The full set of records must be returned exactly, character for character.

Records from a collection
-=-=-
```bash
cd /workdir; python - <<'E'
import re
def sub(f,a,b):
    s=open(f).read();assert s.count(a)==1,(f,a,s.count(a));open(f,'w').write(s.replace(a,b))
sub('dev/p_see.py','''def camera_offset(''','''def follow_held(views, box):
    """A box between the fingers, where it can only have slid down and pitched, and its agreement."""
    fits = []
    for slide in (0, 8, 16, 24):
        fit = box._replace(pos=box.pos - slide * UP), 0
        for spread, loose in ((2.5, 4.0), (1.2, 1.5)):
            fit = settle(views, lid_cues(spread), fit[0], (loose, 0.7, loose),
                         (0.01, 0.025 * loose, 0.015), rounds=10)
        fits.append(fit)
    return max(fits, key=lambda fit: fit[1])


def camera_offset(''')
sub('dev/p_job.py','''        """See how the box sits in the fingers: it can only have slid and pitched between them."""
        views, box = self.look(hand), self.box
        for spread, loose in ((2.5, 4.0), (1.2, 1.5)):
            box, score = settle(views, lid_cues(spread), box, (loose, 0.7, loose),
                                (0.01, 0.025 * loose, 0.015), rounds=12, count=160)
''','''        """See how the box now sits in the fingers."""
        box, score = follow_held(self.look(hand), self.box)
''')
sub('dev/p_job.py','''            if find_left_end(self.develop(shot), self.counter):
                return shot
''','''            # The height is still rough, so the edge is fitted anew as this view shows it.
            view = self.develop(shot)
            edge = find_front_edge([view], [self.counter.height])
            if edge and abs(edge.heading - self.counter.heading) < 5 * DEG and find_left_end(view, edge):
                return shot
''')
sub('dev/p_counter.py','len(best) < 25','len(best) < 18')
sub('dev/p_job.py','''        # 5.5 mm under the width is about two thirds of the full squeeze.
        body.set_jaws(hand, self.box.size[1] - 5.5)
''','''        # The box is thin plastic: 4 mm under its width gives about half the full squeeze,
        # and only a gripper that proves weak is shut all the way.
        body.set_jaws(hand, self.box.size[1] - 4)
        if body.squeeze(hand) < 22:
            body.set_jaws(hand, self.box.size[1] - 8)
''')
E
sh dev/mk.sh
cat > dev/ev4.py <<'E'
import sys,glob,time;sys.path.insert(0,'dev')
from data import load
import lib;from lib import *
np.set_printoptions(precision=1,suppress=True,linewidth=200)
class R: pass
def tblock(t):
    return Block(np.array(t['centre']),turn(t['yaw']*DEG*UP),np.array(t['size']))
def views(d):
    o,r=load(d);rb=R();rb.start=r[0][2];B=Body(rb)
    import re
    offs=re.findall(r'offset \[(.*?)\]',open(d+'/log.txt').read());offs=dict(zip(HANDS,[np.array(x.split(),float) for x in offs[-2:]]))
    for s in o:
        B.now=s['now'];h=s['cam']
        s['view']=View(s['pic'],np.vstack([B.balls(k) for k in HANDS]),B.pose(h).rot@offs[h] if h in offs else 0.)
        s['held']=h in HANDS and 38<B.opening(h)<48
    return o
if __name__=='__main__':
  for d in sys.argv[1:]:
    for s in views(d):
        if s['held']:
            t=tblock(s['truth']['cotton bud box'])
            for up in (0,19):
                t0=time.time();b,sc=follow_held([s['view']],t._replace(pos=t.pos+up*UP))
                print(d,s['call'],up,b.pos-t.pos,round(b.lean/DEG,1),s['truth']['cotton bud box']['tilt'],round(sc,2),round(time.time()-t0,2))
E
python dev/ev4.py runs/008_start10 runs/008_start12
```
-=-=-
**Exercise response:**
```bash
cd /workdir; python - <<'E'
import re
def sub(f,a,b):
    s=open(f).read();assert s.count(a)==1,(f,a,s.count(a));open(f,'w').write(s.replace(a,b))
sub('dev/p_see.py','''def camera_offset(''','''def follow_held(views, box):
    """A box between the fingers, where it can only have slid down and pitched, and its agreement."""
    fits = []
    for slide in (0, 8, 16, 24):
        fit = box._replace(pos=box.pos - slide * UP), 0
        for spread, loose in ((2.5, 4.0), (1.2, 1.5)):
            fit = settle(views, lid_cues(spread), fit[0], (loose, 0.7, loose),
                         (0.01, 0.025 * loose, 0.015), rounds=10)
        fits.append(fit)
    return max(fits, key=lambda fit: fit[1])


def camera_offset(''')
sub('dev/p_job.py','''        """See how the box sits in the fingers: it can only have slid and pitched between them."""
        views, box = self.look(hand), self.box
        for spread, loose in ((2.5, 4.0), (1.2, 1.5)):
            box, score = settle(views, lid_cues(spread), box, (loose, 0.7, loose),
                                (0.01, 0.025 * loose, 0.015), rounds=12, count=160)
''','''        """See how the box now sits in the fingers."""
        box, score = follow_held(self.look(hand), self.box)
''')
sub('dev/p_job.py','''            if find_left_end(self.develop(shot), self.counter):
                return shot
''','''            # The height is still rough, so the edge is fitted anew as this view shows it.
            view = self.develop(shot)
            edge = find_front_edge([view], [self.counter.height])
            if edge and abs(edge.heading - self.counter.heading) < 5 * DEG and find_left_end(view, edge):
                return shot
''')
sub('dev/p_counter.py','len(best) < 25','len(best) < 18')
sub('dev/p_job.py','''        # 5.5 mm under the width is about two thirds of the full squeeze.
        body.set_jaws(hand, self.box.size[1] - 5.5)
''','''        # The box is thin plastic: 4 mm under its width gives about half the full squeeze,
        # and only a gripper that proves weak is shut all the way.
        body.set_jaws(hand, self.box.size[1] - 4)
        if body.squeeze(hand) < 22:
            body.set_jaws(hand, self.box.size[1] - 8)
''')
E
sh dev/mk.sh
cat > dev/ev4.py <<'E'
import sys,glob,time;sys.path.insert(0,'dev')
from data import load
import lib;from lib import *
np.set_printoptions(precision=1,suppress=True,linewidth=200)
class R: pass
def tblock(t):
    return Block(np.array(t['centre']),turn(t['yaw']*DEG*UP),np.array(t['size']))
def views(d):
    o,r=load(d);rb=R();rb.start=r[0][2];B=Body(rb)
    import re
    offs=re.findall(r'offset \[(.*?)\]',open(d+'/log.txt').read());offs=dict(zip(HANDS,[np.array(x.split(),float) for x in offs[-2:]]))
    for s in o:
        B.now=s['now'];h=s['cam']
        s['view']=View(s['pic'],np.vstack([B.balls(k) for k in HANDS]),B.pose(h).rot@offs[h] if h in offs else 0.)
        s['held']=h in HANDS and 38<B.opening(h)<48
    return o
if __name__=='__main__':
  for d in sys.argv[1:]:
    for s in views(d):
        if s['held']:
            t=tblock(s['truth']['cotton bud box'])
            for up in (0,19):
                t0=time.time();b,sc=follow_held([s['view']],t._replace(pos=t.pos+up*UP))
                print(d,s['call'],up,b.pos-t.pos,round(b.lean/DEG,1),s['truth']['cotton bud box']['tilt'],round(sc,2),round(time.time()-t0,2))
E
python dev/ev4.py runs/008_start10 runs/008_start12
```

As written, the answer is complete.